Conjugial Love (Acton) n. 58

Previous Number Next Number Next Translation See Latin 

58. I. THAT THERE IS A LOVE TRULY CONJUGIAL, WHICH IS SO RARE AT THIS DAY THAT IT IS NOT KNOWN WHAT IT IS AND SCARCELY THAT IT IS. That there is a conjugial love such as is described in the following pages, can indeed be acknowledged from the first state of that love when it is insinuating itself and entering into the heart of a young man and woman; thus as it is with those who begin to love one only of the sex and to desire her as their bride; and still more during the time of betrothal and during the continuance of this time as it progresses towards the nuptials, and then in the nuptial ceremony and during the first days that follow. Who does not then give acknowledgment and consent to the following: That this love is the fundamental of all loves, and that into it are gathered all joys and all delights from their first to their last. And who does not know, that after this happy time these states of gladness successively decline and pass away till at last the married pair become scarcely sensible of them?
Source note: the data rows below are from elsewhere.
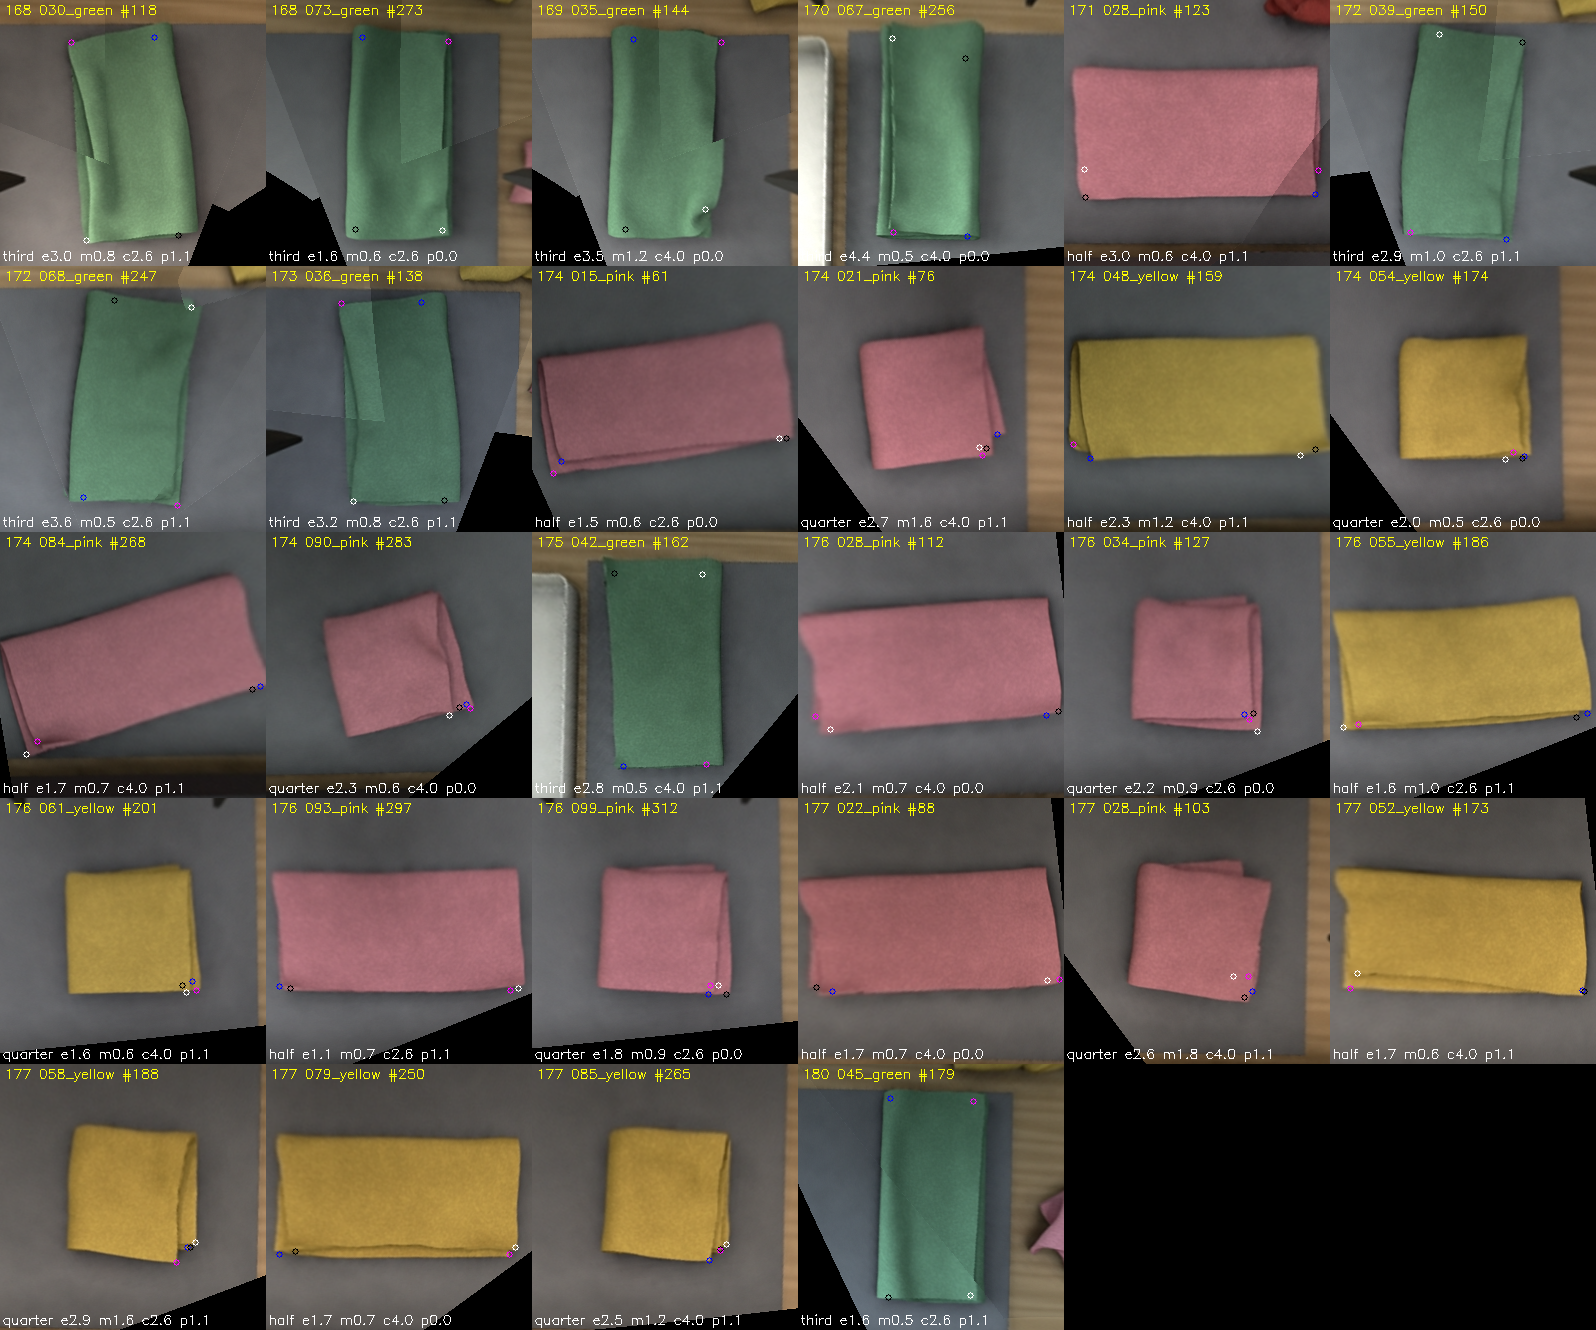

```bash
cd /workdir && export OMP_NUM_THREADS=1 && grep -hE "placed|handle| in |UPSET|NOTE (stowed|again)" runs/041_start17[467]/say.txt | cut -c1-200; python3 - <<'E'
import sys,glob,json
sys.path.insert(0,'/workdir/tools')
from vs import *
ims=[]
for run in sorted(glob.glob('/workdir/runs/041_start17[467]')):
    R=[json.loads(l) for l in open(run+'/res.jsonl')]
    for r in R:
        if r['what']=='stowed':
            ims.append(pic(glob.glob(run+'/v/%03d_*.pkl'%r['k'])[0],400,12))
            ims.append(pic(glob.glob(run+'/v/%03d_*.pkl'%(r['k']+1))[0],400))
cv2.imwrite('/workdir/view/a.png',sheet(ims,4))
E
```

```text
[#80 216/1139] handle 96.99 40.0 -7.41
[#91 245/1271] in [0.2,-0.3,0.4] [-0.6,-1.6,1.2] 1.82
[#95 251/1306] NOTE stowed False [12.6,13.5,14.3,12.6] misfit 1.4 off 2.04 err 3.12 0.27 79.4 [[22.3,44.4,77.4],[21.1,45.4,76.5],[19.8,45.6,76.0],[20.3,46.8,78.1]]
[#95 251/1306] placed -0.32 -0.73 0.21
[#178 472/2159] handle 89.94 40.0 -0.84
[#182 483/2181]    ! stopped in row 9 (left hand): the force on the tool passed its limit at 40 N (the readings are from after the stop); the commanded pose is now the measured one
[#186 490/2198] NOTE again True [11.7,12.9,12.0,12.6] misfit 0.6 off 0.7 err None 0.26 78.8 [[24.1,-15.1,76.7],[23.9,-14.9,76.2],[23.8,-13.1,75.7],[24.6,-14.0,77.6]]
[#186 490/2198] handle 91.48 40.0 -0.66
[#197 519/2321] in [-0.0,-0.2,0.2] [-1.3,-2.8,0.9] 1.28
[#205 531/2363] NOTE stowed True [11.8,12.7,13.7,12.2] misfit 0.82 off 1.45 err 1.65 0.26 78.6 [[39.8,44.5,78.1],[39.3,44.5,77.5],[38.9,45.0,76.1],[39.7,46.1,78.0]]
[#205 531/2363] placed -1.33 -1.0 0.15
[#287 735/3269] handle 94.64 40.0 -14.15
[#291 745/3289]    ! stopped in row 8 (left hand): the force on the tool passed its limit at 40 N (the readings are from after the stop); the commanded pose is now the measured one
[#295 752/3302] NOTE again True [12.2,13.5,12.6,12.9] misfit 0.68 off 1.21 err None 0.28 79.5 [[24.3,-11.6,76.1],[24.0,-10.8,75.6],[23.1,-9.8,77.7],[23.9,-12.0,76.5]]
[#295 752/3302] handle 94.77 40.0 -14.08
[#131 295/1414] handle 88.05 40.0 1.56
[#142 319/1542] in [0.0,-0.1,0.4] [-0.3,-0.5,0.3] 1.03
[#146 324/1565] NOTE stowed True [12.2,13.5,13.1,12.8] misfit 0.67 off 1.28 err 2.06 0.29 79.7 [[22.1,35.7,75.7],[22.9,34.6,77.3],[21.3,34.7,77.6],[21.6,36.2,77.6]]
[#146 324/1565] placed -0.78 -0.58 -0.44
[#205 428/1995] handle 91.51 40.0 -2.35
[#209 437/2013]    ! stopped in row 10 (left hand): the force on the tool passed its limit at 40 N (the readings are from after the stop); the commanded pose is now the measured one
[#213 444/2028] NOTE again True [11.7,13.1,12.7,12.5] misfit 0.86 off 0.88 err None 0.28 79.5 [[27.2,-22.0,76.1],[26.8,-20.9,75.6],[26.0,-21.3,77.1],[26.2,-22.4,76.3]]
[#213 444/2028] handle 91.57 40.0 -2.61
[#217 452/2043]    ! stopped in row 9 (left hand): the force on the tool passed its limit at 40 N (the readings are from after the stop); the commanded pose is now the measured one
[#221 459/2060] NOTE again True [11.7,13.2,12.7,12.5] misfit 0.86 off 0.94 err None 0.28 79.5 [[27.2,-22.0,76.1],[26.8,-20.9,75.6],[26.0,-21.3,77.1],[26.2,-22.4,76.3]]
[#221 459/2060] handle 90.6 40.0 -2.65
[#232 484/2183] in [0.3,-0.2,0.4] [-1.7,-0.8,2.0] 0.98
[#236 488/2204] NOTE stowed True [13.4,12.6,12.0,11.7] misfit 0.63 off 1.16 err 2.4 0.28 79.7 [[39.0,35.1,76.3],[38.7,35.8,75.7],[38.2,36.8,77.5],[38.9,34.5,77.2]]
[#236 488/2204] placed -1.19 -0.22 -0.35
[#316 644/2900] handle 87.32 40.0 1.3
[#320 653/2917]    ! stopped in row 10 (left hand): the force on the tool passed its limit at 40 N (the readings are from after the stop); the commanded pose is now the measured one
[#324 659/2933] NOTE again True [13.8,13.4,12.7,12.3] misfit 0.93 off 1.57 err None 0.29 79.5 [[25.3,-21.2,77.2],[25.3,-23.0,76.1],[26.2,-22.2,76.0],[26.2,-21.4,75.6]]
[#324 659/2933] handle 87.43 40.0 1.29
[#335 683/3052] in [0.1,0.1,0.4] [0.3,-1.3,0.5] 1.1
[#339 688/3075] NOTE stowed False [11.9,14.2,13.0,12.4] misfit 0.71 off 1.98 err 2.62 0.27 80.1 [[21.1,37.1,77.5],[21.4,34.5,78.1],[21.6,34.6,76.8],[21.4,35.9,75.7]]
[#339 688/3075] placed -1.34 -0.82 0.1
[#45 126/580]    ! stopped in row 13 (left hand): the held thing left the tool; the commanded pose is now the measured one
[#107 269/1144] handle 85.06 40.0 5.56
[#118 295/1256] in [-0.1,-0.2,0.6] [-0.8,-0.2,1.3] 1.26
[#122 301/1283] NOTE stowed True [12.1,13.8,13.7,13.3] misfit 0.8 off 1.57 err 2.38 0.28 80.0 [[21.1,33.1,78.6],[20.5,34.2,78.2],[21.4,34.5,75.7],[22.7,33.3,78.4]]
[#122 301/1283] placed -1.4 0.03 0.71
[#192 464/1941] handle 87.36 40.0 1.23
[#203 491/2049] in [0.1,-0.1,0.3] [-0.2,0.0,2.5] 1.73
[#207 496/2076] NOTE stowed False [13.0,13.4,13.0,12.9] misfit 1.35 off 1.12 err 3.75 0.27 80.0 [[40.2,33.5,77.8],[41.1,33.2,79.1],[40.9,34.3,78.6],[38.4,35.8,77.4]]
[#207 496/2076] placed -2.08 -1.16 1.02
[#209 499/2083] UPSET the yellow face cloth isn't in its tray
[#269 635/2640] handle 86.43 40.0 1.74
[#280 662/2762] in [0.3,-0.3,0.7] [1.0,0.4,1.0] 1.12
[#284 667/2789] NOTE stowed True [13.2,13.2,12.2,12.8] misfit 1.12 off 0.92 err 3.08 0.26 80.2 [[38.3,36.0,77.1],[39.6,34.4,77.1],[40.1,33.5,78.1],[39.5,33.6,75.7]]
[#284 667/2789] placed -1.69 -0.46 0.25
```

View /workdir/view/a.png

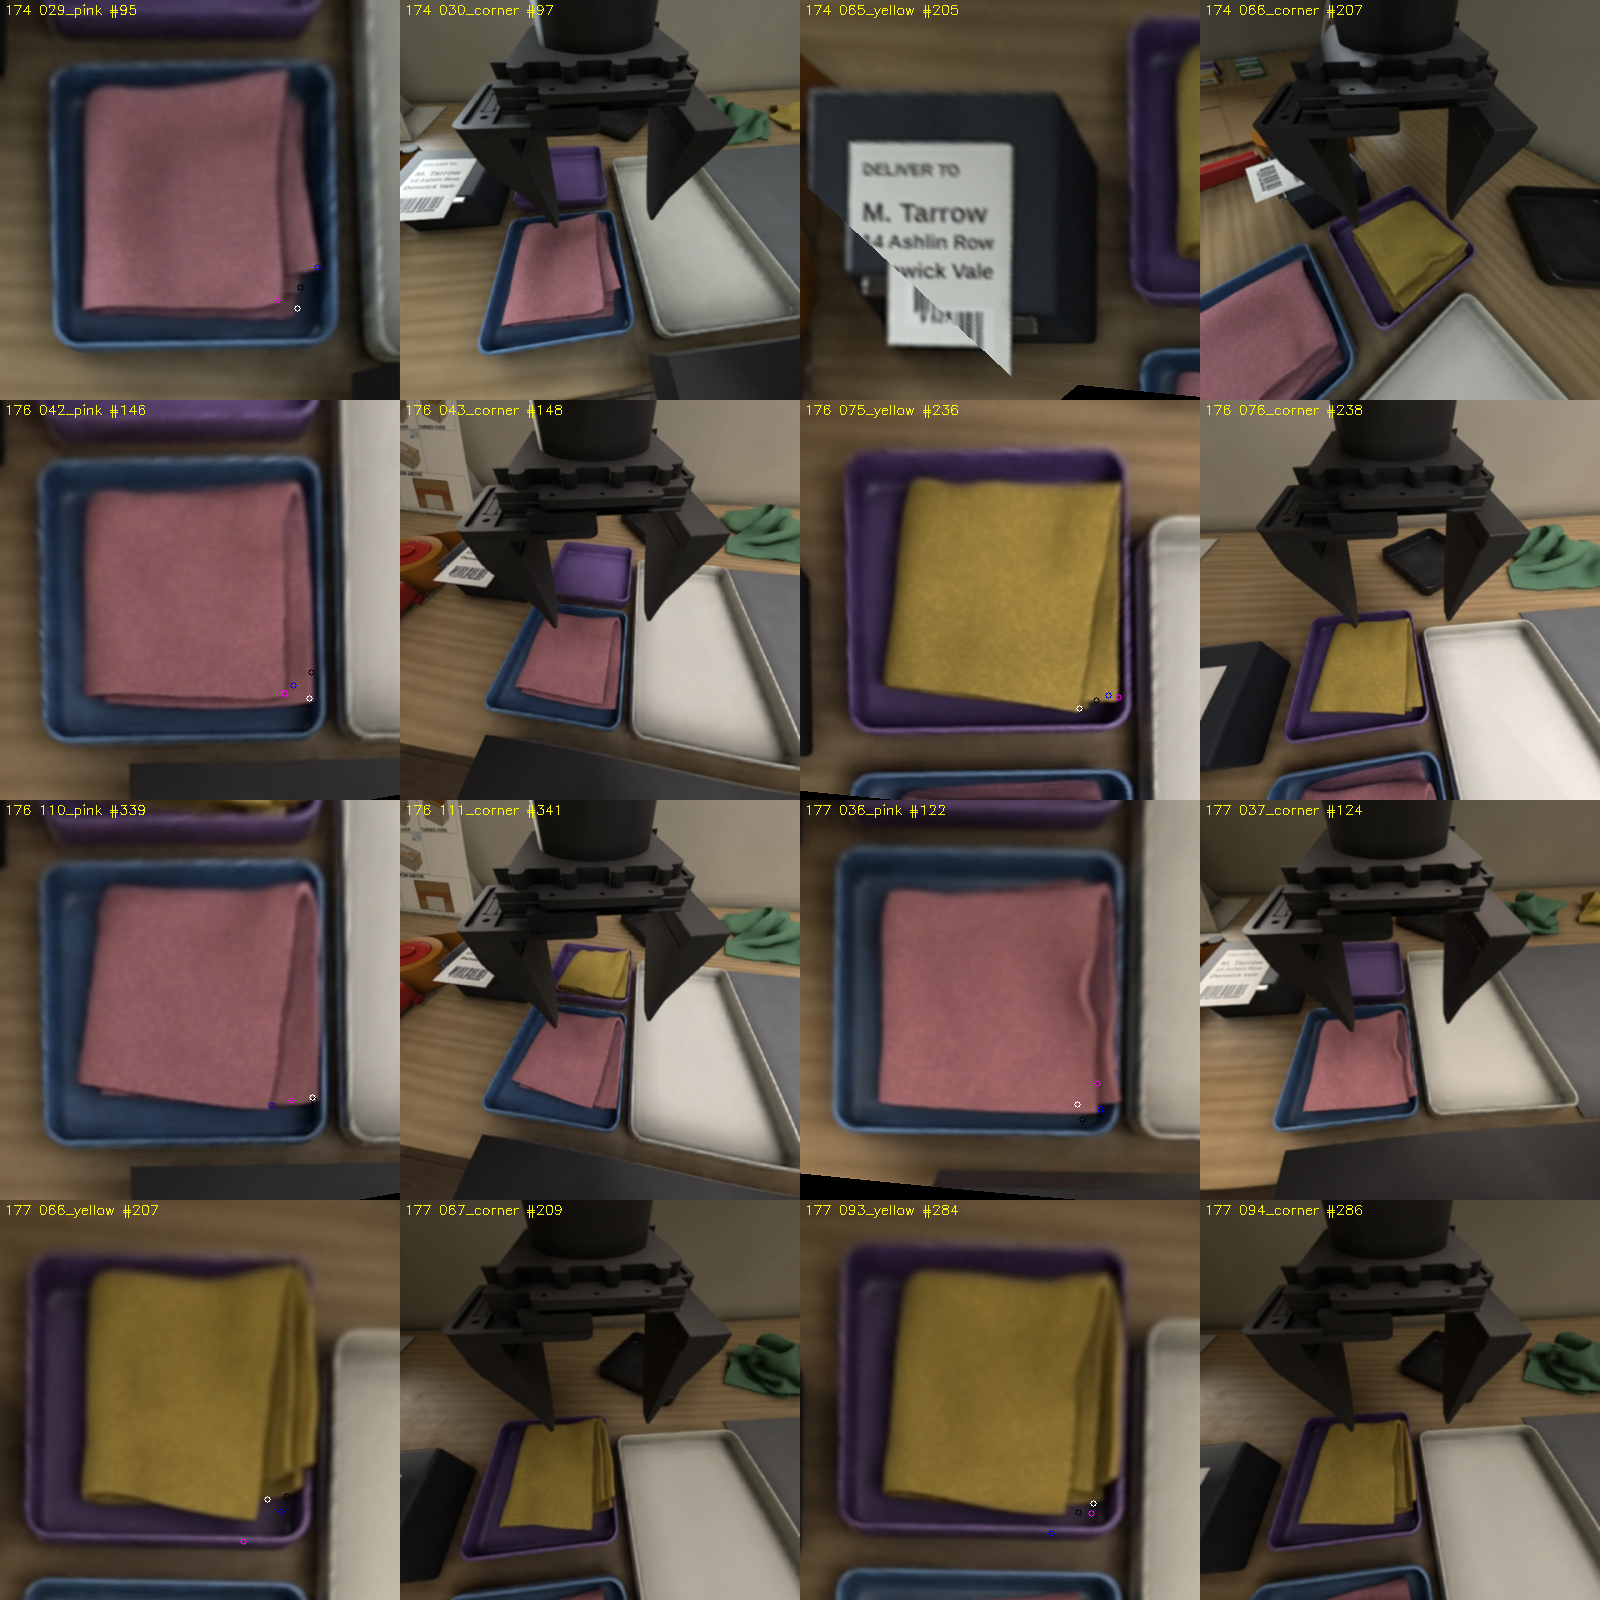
If it be said to them then, as before, that this love is the fundamental of all loves and that into it is gathered every joy and gladness, they neither assent to it nor acknowledge it, and perhaps they will say that these are idle words or that they are transcendental mysteries. It is evident from this, that the primitive love of marriage emulates love truly conjugial and presents it to view in an image; and this because love of the sex, which is unchaste, is then cast out and, implanted in its place, resides love of one of the sex, which is love truly conjugial and is chaste. Who does not then look upon other women with a loveless nod and upon his own with a loving?